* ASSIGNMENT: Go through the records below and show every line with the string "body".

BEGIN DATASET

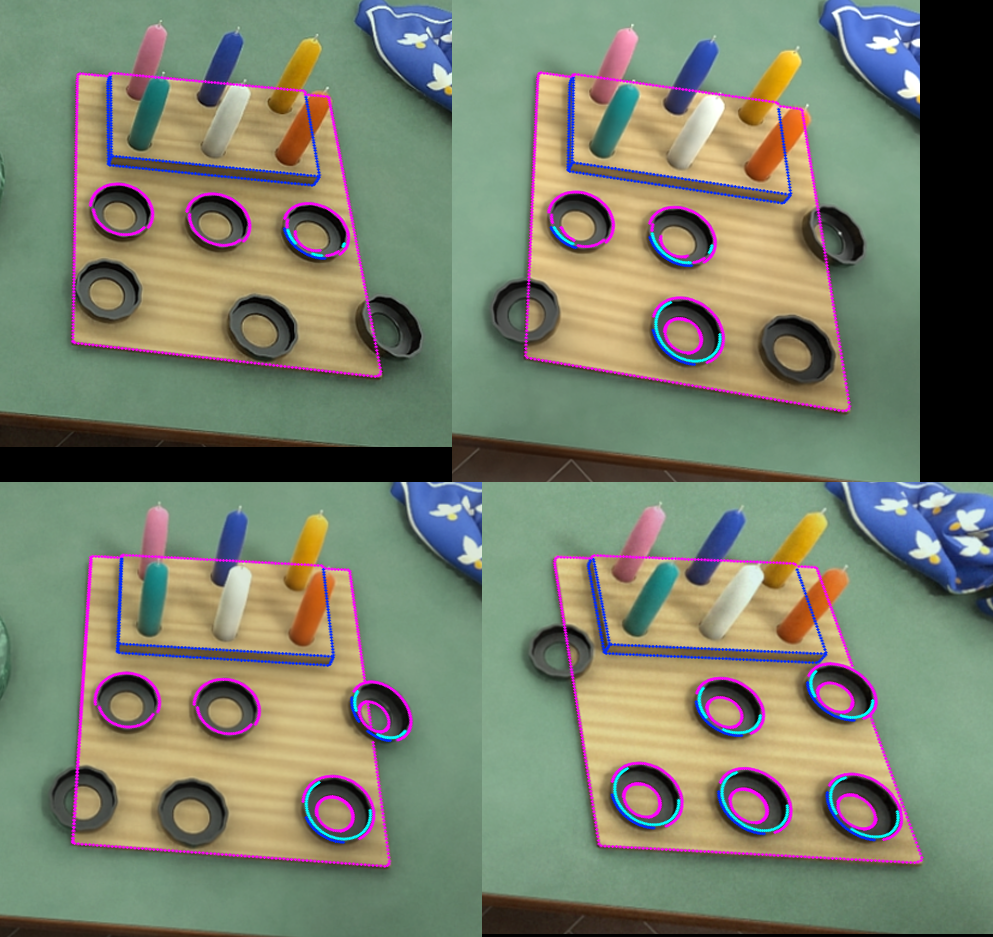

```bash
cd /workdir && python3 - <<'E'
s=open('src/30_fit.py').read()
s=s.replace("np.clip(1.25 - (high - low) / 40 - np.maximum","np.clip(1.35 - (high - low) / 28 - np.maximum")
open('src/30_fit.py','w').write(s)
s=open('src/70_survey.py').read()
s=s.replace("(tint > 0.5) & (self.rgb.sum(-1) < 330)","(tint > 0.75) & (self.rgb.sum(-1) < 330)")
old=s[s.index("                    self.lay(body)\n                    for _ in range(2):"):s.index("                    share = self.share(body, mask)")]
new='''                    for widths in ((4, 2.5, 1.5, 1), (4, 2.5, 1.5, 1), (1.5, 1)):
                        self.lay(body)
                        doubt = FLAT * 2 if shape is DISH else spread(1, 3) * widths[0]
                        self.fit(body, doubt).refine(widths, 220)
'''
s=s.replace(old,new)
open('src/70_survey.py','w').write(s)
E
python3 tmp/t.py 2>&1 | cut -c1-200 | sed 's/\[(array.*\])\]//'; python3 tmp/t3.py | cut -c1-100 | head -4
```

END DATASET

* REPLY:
old=s[s.index("                    self.lay(body)\n                    for _ in range(2):"):s.index("                    share = self.share(body, mask)")]
                        self.lay(body)
                        self.fit(body, doubt).refine(widths, 220)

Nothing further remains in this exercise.